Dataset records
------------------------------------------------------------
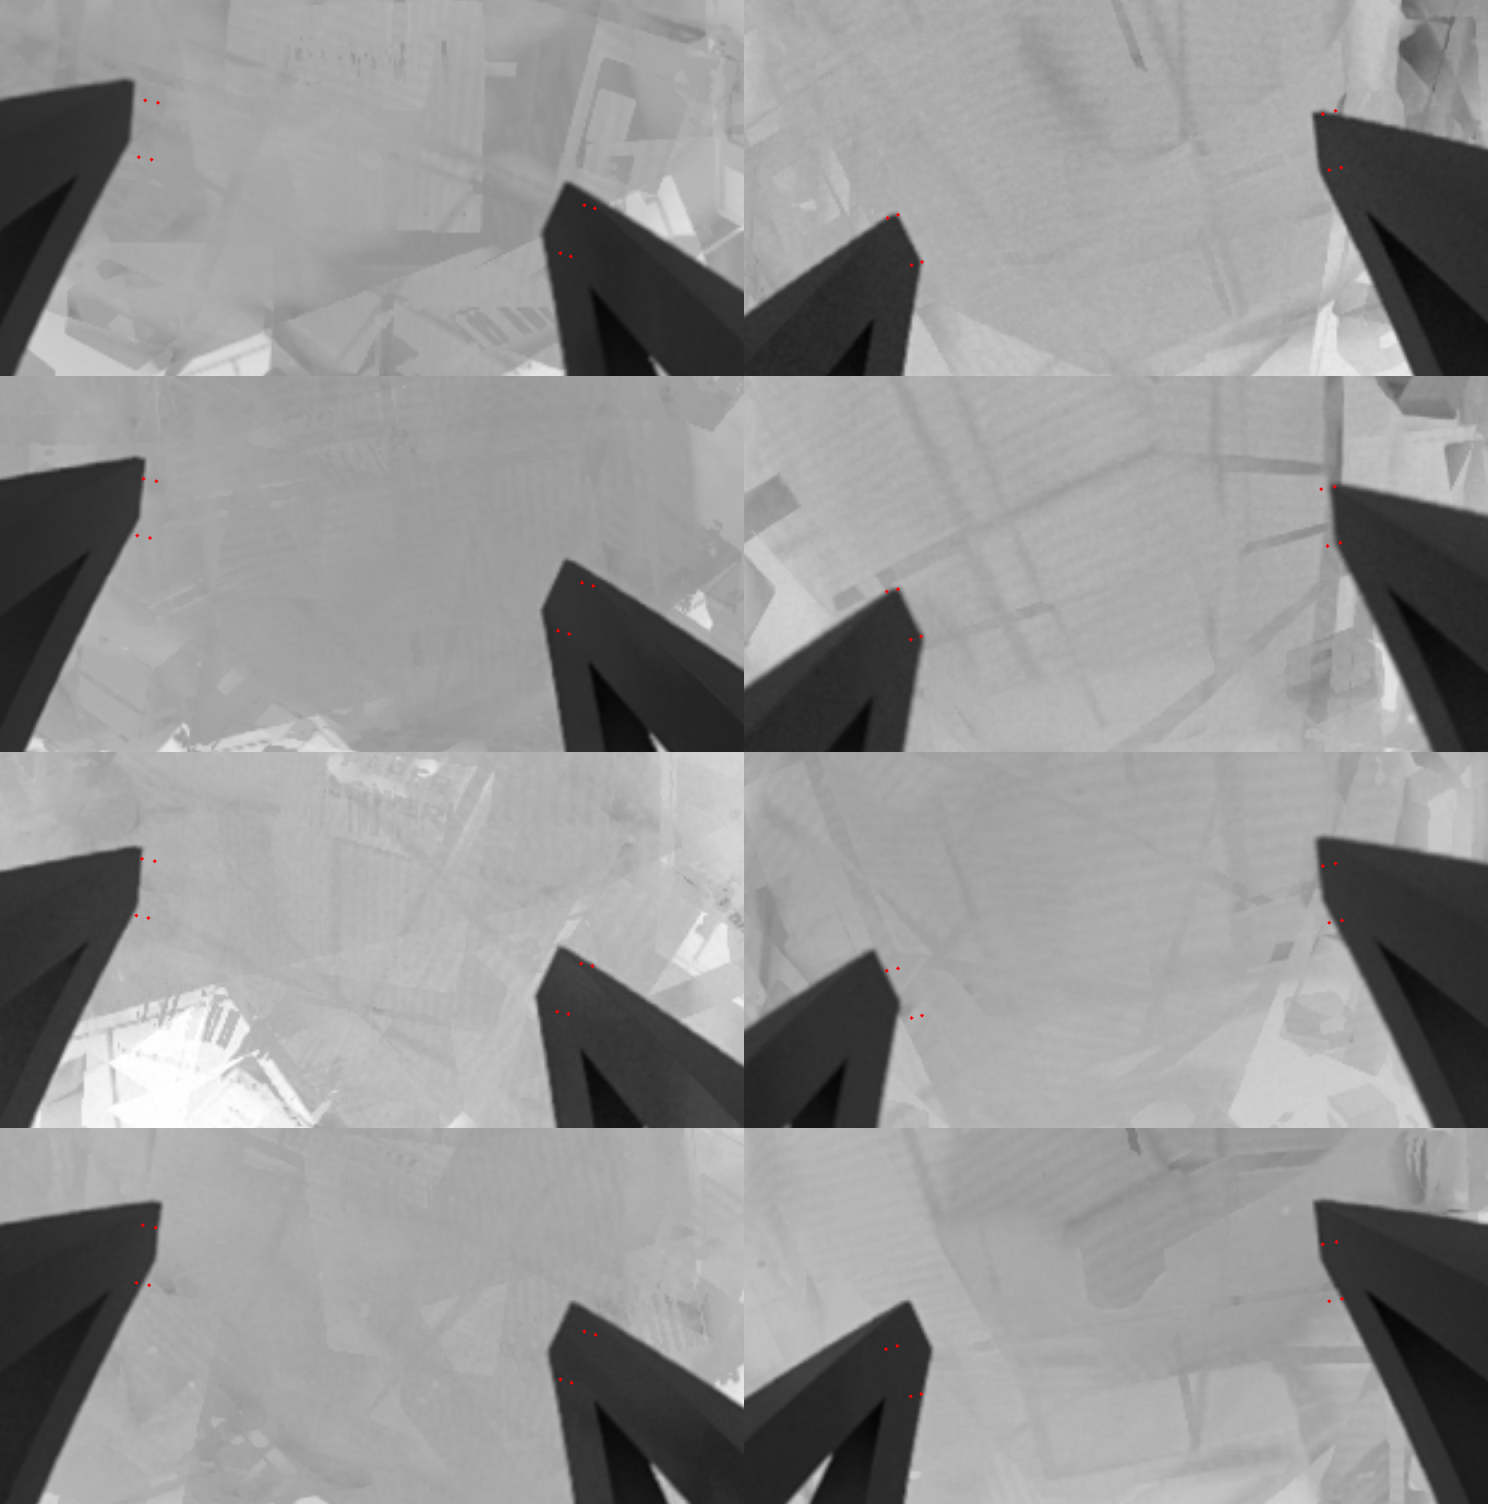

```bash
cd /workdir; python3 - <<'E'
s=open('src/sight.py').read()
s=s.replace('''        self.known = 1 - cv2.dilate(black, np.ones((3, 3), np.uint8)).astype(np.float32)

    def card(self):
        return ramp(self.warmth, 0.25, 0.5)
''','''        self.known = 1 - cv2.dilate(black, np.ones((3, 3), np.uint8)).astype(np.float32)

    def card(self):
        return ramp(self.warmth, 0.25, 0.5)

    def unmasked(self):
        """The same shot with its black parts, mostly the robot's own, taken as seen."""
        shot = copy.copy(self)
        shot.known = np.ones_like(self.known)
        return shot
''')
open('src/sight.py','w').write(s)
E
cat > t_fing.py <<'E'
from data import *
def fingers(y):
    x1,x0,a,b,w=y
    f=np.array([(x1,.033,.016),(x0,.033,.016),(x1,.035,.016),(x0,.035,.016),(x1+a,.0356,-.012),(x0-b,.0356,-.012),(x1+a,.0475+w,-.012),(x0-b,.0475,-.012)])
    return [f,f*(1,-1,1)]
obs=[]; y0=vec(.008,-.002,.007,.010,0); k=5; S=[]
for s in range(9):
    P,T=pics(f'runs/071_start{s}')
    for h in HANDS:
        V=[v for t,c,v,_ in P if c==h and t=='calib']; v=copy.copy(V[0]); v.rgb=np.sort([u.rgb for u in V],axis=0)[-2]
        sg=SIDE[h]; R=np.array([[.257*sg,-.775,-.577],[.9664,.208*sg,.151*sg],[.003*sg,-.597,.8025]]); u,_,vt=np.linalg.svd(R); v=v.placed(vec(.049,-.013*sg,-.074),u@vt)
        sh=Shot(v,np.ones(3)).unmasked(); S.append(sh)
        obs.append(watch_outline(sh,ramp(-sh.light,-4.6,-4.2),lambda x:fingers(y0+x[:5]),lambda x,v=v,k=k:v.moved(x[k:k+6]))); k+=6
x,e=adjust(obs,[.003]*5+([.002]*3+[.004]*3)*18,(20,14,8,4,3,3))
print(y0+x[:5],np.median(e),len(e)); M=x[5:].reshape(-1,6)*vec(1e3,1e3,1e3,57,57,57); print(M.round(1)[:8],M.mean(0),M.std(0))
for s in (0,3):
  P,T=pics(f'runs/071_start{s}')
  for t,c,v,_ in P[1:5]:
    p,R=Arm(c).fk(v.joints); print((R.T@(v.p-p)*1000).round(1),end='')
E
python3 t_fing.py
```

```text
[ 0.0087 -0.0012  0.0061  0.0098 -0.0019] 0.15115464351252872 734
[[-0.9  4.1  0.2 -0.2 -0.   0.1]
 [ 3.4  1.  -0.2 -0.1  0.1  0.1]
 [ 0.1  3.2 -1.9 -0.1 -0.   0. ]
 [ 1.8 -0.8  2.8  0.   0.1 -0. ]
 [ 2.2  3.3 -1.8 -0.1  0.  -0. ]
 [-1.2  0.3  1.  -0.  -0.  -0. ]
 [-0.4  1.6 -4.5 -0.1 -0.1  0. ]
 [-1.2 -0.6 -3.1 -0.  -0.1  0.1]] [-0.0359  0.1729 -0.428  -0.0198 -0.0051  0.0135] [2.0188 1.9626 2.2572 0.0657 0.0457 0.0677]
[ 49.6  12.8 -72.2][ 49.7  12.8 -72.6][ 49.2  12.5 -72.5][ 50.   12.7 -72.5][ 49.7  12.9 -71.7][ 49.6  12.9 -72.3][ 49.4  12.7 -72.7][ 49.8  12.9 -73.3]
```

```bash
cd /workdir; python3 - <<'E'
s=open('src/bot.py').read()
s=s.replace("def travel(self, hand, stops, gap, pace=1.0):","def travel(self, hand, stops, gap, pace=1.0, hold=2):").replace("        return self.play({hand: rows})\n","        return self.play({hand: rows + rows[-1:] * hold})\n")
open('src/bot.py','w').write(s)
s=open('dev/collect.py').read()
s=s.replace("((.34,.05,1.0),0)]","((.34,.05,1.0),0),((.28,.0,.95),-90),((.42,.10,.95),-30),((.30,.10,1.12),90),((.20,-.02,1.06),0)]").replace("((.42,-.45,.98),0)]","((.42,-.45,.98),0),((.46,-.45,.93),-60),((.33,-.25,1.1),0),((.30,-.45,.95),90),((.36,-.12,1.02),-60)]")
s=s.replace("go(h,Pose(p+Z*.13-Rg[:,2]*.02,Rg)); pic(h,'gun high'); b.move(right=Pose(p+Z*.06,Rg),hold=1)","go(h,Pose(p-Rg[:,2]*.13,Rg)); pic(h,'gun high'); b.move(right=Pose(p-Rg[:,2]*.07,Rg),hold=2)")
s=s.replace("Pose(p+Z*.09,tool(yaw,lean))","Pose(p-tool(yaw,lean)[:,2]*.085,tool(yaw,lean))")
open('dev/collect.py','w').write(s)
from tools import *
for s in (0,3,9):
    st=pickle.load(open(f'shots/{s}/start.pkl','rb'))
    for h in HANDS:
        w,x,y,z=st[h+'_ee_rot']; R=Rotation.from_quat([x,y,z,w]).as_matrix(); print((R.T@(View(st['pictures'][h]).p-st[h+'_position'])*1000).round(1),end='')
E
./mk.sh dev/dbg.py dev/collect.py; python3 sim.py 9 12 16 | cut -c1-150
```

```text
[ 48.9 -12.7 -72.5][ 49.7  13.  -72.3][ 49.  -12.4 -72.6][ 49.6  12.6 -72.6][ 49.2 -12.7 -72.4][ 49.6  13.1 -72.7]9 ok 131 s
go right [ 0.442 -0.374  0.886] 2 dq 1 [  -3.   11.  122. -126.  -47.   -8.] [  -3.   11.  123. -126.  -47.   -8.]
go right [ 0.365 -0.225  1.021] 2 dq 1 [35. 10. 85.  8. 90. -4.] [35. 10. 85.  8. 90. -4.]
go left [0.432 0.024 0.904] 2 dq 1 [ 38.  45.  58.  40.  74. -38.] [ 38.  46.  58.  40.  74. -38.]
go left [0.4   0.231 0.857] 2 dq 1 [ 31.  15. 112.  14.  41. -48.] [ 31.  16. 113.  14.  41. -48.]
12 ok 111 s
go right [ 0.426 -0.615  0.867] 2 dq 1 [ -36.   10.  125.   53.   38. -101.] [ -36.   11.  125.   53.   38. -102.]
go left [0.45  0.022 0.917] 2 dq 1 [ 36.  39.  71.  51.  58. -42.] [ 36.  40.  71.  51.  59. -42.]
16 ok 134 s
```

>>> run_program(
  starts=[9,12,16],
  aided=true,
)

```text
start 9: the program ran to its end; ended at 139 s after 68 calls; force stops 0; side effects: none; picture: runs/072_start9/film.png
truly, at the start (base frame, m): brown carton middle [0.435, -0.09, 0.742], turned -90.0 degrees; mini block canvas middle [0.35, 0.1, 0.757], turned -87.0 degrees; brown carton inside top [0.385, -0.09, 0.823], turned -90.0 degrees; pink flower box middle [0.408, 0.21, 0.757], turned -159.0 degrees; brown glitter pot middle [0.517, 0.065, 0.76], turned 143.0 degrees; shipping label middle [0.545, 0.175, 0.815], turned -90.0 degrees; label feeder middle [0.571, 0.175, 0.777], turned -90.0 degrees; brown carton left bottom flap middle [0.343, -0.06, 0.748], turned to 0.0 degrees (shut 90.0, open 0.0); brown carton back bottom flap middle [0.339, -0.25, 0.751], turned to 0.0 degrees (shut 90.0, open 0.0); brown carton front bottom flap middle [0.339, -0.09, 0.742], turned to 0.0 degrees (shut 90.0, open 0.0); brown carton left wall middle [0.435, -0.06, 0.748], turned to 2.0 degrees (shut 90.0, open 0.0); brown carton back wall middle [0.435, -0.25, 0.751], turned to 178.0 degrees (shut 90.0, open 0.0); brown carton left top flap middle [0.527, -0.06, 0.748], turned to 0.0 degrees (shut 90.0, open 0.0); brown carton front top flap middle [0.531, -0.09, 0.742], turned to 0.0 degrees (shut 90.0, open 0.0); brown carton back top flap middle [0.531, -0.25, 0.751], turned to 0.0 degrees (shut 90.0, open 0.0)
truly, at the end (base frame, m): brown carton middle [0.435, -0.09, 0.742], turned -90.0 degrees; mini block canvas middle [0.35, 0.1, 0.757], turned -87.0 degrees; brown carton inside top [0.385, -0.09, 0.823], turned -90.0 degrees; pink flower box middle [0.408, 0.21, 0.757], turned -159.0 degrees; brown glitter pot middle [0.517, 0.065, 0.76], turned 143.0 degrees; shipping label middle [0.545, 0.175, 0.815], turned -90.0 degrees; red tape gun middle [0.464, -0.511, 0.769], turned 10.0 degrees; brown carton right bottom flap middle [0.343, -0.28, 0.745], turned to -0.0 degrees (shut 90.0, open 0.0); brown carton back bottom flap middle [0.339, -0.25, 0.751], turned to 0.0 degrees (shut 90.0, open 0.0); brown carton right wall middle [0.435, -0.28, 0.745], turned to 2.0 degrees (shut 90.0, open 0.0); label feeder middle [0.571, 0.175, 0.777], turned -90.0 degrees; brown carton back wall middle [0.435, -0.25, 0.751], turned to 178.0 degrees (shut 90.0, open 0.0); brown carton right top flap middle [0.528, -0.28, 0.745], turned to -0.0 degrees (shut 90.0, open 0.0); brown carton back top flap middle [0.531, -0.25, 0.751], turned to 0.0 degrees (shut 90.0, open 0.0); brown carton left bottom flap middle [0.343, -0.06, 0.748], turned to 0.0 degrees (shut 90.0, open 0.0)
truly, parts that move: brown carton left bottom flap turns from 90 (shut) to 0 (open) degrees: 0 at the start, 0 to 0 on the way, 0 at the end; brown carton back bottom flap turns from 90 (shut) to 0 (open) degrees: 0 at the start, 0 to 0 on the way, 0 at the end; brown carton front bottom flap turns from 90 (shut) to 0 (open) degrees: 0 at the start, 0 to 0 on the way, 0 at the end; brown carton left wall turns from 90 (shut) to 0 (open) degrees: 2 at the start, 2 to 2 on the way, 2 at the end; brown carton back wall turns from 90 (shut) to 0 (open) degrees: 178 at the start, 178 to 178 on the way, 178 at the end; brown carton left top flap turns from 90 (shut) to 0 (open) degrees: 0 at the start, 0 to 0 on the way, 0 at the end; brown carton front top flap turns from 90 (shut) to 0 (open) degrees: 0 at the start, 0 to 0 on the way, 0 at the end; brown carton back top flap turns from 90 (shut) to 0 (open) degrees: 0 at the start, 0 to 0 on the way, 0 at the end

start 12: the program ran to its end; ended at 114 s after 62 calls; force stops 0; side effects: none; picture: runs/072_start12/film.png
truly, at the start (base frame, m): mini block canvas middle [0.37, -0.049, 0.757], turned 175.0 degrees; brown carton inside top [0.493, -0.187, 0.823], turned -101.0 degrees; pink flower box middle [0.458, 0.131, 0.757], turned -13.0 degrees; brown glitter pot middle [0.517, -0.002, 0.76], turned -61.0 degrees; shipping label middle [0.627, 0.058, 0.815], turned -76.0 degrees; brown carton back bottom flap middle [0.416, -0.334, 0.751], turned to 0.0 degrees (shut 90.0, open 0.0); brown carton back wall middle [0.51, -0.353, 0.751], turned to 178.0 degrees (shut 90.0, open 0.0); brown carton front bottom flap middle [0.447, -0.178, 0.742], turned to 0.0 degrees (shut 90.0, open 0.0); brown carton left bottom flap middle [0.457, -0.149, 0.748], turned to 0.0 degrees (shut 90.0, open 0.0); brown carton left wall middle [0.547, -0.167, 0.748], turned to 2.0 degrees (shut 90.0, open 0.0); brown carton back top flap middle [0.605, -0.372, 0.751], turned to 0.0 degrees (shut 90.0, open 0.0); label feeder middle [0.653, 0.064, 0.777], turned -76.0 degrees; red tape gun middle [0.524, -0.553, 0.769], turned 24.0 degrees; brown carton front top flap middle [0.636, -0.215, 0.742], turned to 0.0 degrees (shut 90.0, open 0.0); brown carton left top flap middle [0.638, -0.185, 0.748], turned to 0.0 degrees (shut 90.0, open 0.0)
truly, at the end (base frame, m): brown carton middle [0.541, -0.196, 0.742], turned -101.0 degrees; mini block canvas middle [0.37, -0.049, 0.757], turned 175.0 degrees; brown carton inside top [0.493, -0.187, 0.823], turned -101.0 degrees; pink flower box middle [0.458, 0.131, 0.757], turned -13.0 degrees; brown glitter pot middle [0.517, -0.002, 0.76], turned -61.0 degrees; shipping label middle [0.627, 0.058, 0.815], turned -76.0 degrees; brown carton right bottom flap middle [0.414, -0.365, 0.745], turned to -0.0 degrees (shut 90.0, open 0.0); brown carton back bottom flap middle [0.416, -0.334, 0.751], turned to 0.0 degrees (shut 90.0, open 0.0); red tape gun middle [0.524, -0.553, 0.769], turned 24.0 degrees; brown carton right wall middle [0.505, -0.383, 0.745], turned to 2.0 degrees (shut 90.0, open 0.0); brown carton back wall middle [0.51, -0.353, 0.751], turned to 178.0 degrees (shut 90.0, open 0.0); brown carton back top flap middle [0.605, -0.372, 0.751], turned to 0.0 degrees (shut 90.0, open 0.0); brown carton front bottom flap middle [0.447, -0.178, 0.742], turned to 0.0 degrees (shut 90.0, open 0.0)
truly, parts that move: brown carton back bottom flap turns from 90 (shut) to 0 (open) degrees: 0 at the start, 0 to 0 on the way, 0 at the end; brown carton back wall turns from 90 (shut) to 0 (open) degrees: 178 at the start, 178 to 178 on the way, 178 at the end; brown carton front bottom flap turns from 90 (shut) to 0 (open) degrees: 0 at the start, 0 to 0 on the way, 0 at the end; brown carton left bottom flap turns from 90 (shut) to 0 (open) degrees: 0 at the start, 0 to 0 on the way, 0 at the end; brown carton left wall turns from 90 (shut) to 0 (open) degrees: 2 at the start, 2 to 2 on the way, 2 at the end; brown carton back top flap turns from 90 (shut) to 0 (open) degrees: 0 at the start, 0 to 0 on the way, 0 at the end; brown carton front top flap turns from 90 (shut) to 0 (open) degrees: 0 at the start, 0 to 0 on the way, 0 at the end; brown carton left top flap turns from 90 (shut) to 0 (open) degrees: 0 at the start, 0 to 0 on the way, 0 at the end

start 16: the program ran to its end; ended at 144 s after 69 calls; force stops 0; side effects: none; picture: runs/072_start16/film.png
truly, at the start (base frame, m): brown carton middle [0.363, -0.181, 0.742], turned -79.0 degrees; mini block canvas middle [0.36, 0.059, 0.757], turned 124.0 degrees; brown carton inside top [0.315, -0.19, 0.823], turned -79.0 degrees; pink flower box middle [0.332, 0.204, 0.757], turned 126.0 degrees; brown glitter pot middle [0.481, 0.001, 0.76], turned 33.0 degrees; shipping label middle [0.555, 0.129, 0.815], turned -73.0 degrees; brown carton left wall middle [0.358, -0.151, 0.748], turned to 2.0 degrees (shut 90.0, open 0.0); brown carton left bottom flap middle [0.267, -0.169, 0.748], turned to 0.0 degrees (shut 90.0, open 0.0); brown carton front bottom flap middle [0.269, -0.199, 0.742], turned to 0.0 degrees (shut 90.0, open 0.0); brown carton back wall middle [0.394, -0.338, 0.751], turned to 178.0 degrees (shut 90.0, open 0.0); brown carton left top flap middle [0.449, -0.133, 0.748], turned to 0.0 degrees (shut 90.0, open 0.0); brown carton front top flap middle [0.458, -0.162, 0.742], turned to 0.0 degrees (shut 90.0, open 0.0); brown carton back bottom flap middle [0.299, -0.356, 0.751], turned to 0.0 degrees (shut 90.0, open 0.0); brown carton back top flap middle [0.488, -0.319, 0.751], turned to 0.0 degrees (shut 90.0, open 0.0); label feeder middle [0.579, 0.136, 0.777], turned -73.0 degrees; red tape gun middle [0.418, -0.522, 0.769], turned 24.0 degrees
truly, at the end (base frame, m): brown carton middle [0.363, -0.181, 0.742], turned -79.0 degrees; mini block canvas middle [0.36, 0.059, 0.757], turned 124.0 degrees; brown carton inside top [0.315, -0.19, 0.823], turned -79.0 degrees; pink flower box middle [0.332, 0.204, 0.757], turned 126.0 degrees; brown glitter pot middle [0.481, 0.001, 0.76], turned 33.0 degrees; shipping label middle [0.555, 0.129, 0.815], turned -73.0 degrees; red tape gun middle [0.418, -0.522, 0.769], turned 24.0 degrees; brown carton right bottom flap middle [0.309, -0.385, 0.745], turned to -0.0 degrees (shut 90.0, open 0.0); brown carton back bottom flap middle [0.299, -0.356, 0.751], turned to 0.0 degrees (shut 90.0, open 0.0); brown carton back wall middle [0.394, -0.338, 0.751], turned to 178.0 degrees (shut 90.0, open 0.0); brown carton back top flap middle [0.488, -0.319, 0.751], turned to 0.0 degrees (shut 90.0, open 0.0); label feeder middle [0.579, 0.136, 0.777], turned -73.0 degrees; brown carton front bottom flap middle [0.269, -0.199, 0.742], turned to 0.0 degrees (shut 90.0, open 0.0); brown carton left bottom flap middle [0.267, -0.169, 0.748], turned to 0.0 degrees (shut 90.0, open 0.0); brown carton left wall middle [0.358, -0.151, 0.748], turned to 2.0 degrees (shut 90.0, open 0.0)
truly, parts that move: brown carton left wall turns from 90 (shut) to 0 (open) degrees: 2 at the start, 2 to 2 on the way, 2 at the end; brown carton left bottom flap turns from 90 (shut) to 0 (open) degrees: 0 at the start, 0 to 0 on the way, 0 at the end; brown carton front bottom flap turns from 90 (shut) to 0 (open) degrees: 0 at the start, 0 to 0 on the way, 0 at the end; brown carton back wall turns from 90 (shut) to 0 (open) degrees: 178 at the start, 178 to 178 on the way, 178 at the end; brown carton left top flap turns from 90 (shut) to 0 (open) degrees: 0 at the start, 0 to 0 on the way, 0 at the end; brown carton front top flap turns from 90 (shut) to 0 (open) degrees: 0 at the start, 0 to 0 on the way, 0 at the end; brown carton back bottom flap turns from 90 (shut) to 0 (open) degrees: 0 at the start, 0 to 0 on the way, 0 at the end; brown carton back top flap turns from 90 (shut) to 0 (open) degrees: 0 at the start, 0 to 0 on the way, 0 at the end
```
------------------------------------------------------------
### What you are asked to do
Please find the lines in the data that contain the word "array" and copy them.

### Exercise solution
    f=np.array([(x1,.033,.016),(x0,.033,.016),(x1,.035,.016),(x0,.035,.016),(x1+a,.0356,-.012),(x0-b,.0356,-.012),(x1+a,.0475+w,-.012),(x0-b,.0475,-.012)])
        sg=SIDE[h]; R=np.array([[.257*sg,-.775,-.577],[.9664,.208*sg,.151*sg],[.003*sg,-.597,.8025]]); u,_,vt=np.linalg.svd(R); v=v.placed(vec(.049,-.013*sg,-.074),u@vt)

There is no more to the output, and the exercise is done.